El gobierno porteño lanzó un mecanismo para detectar empresas en problemas antes de que cierren y despidan personal. La idea es que el Estado intervenga en las crisis empresariales convocando a empleadores, sindicatos y trabajadores a negociar alternativas.
El procedimiento, formalizado en la Resolución 928/SECTE, permite que cualquiera de las partes solicite una mediación cuando hay riesgo de suspensiones o despidos. También puede iniciarse por iniciativa propia de la Secretaría de Trabajo y Empleo si detecta señales de alerta.
Una vez presentada la solicitud por plataforma digital, el Estado tiene 48 horas para revisarla. Si la admite, convoca a una primera audiencia cinco días después. Si no hay acuerdo, abre un período de negociación de diez días en el que busca propuestas que preserven los puestos de trabajo.
Mientras corre el procedimiento, las empresas no pueden ejecutar los despidos o suspensiones que habían planeado. De esta forma, el Estado gana tiempo para encontrar soluciones.

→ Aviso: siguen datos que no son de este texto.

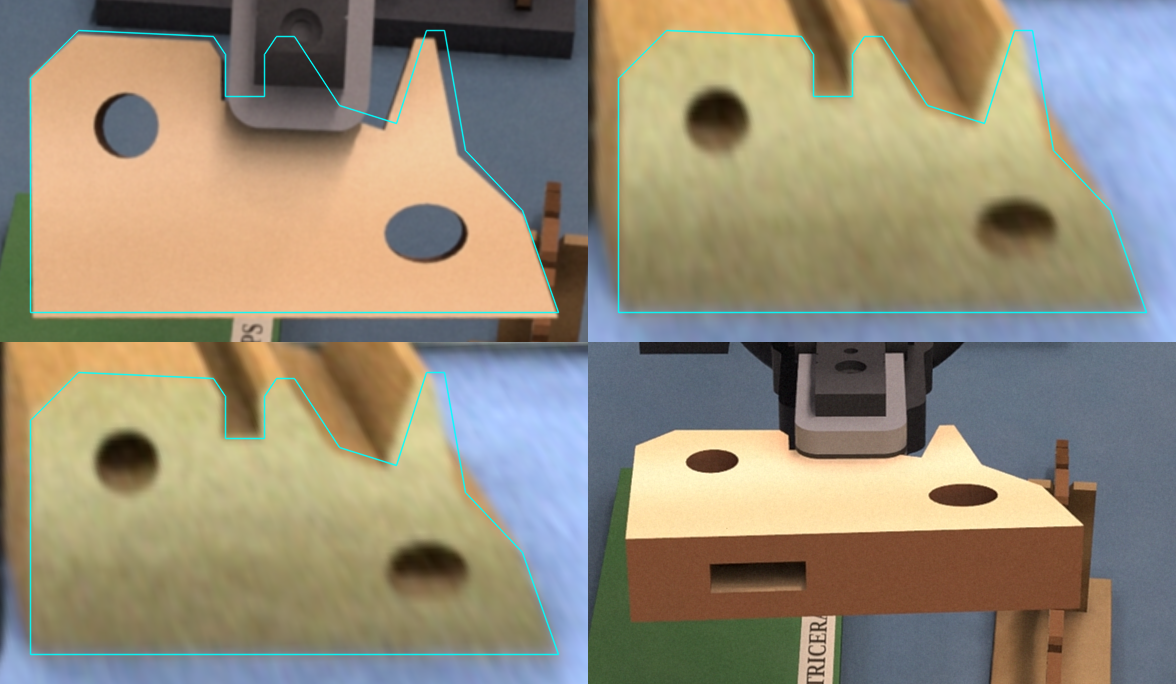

Horacio Bueno, subsecretario de Trabajo y Empleo porteño, explicó que muchas crisis no significan que una empresa sea inviable. "Puede necesitar adaptarse a una transformación tecnológica o a un cambio en el mercado. Nuestro objetivo es buscar soluciones antes de que la única respuesta sea despedir trabajadores".
La medida responde a los cambios en el mundo laboral: incorporación de tecnología, nuevas formas de producción y transformaciones que históricamente derivaban automáticamente en pérdida de empleo. El gobierno apunta a que la modernización se haga mediante capacitación y acuerdos, no despidos.